母亲的脸又拉长了,她说:你想死吗?你不信我信!
父亲不敢说什么了,他紧闭着眼睛,把头倚在墙上,像一个手无寸铁束手就擒的罪犯。
那天晚上,哥哥叫我和他跟着奶奶去请五老爷,可是我胆小,没敢跟他们去。我坐在外屋炉边的长凳上,想着五老爷要来我们家,我心里既紧张,又有说不出的兴奋。我害怕五老爷,他是个矮小的干巴老头,脸上的胡子永远乱糟糟的,像丛生的杂草,他戴着一副老花镜,我从来不敢看他的眼睛,只无端觉得他的目光呈暗绿色,像一条忽然从路边草丛里钻出来的青竹标。哥哥曾给我说过,五老爷不仅会走阴,还会摄人的魂,只要他盯着你的眼睛看上七秒钟,你的魂就会被他摄走。因此一看到五老爷,我的心跳就忍不住加快,生怕我的魂没了。哥哥很讨厌五老爷,他读了《封神演义》之后把上面的故事讲给我听。他说《封神演义》的很多人都有妖术,但有的因为心术不正,最后死于非命。然后他说:要是五老爷遇到姜子牙,不知道会死得有多惨。

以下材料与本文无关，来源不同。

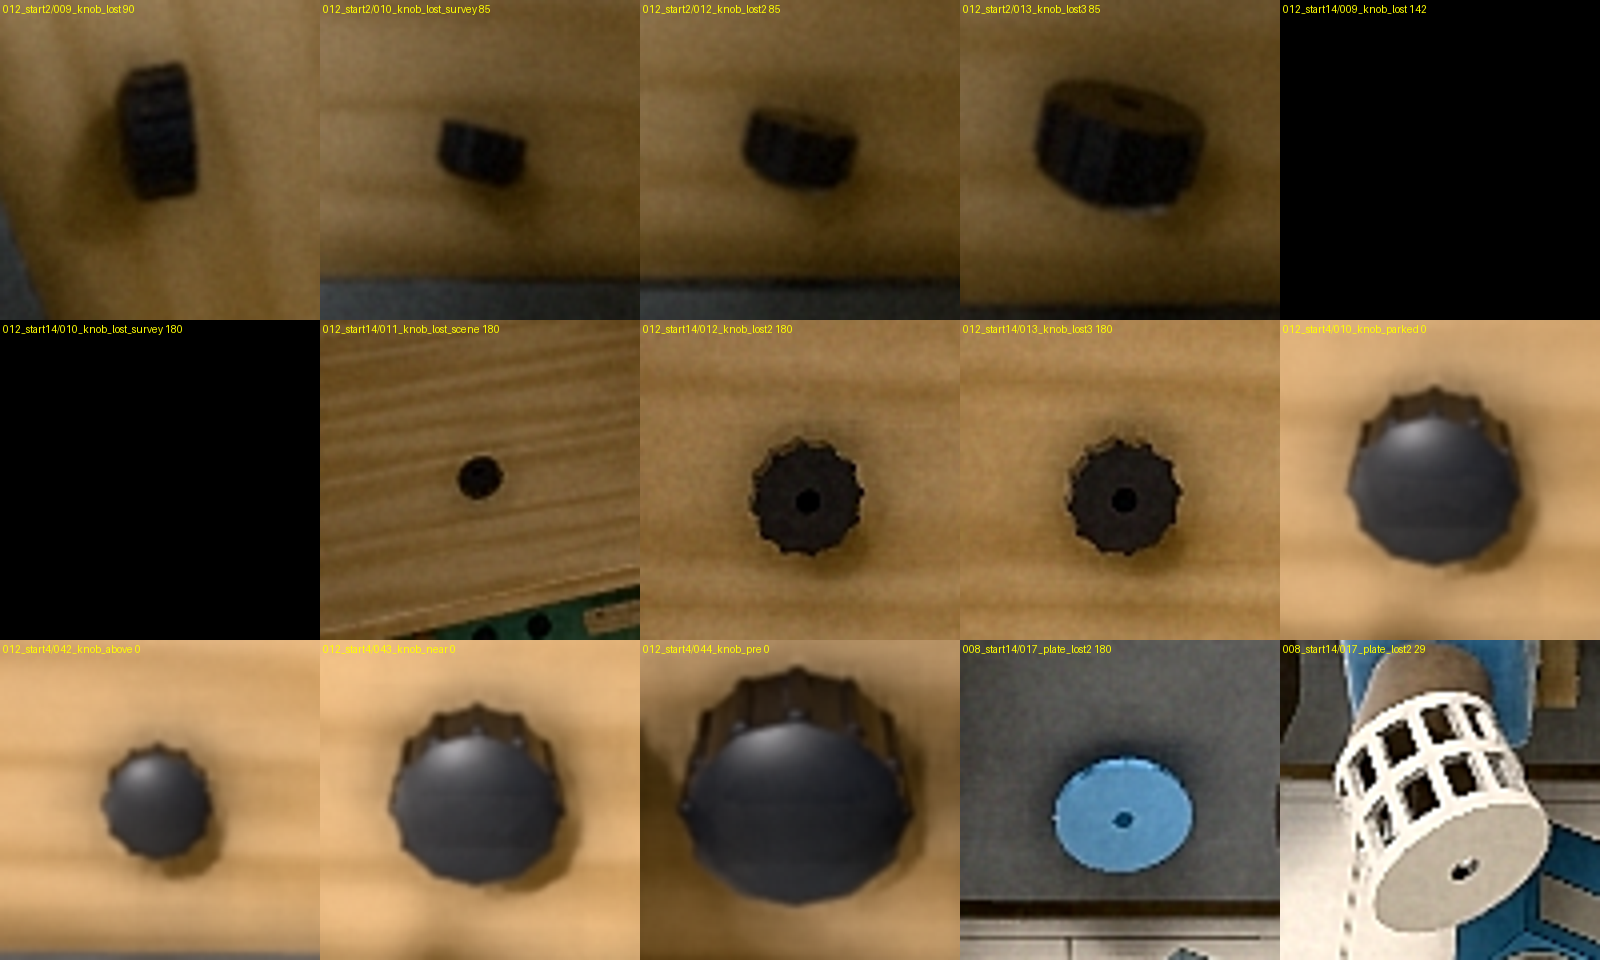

我虽然害怕五老爷,却又对他充满了好奇,因此,那天晚上一想到他要来我们家,而且还是晚上,我心里就像有什么东西在里面乱撞。我在家里焦急地等待,可是奶奶和哥哥一直不见回来,我坐在外屋炉边的长凳上,眼皮打起架来,然后我躺在一条长凳上睡着了。
迷迷糊糊中,我被母亲弄醒了。
起来,要抓生替死了,不能睡,小心你的魂被小鬼带走!她把我从长凳上抓坐了起来。
抓生替死?什么抓生替死?我睡眼惺忪地揉着眼睛问她。
你五老爷来了!她转过身,匆匆进堂屋去了。
我赫然一惊,翻身翘了起来,跟着母亲进了堂屋。昏暗的灯光下,我看见神龛前面放着一张方桌,桌上有一把木升,木升里装了大半升黑豆,里面插着几炷香和几支蜡烛。木升旁边,放着一只装了水的土碗,五老爷穿着一件黑色的长袍,头上戴着一顶黑色的圆帽,他手持一炷香,在水碗上来回划动,口中念念有词。我看见奶奶、母亲、哥哥和六岁的妹妹站在一边,他们都紧张地盯着五老爷的手。堂屋内烟雾弥漫,显得阴森恐怖。我感到特别害怕,忙贴紧奶奶。这时我的心又紧了一下,我看见方桌前面的地上竖着一只茅草扎成的草人,草人只有筷子那么长,有头有身子有手有脚,还用墨画了眼耳口鼻,它看上去有点滑稽,却又让人有说不出的害怕。
这时五老爷把手中的香插进木升里,他左手端起桌上的水碗,右手的食指和中指在碗里蘸拈了一点水,他一边念咒,一边挨个把水弹在我们脸上。我不知道他要干什么,想转身躲,却被奶奶一把抓住了。冰凉的水珠溅在脸上,我忍不住打了个激灵,脑中嗡的一声。
五老爷吩咐我哥哥:用竹篙点一把火来。哥哥抓住我的肩膀说:你跟我去!母亲便对我说:小强,跟你哥哥去。我感到堂屋里弥漫着一种神秘、恐怖的气息,巴不得赶紧离开,便跟着哥哥出了堂屋。我们去灶房找了一把干枯的竹竿,放在煤炭火上点燃。哥哥举着火把,我紧跟在他后面,我们回到堂屋。哥哥把火把递给母亲,母亲接过去,把火把递给五老爷。我不知道五老爷要火把干什么,又不敢问,便站在一旁打量着他。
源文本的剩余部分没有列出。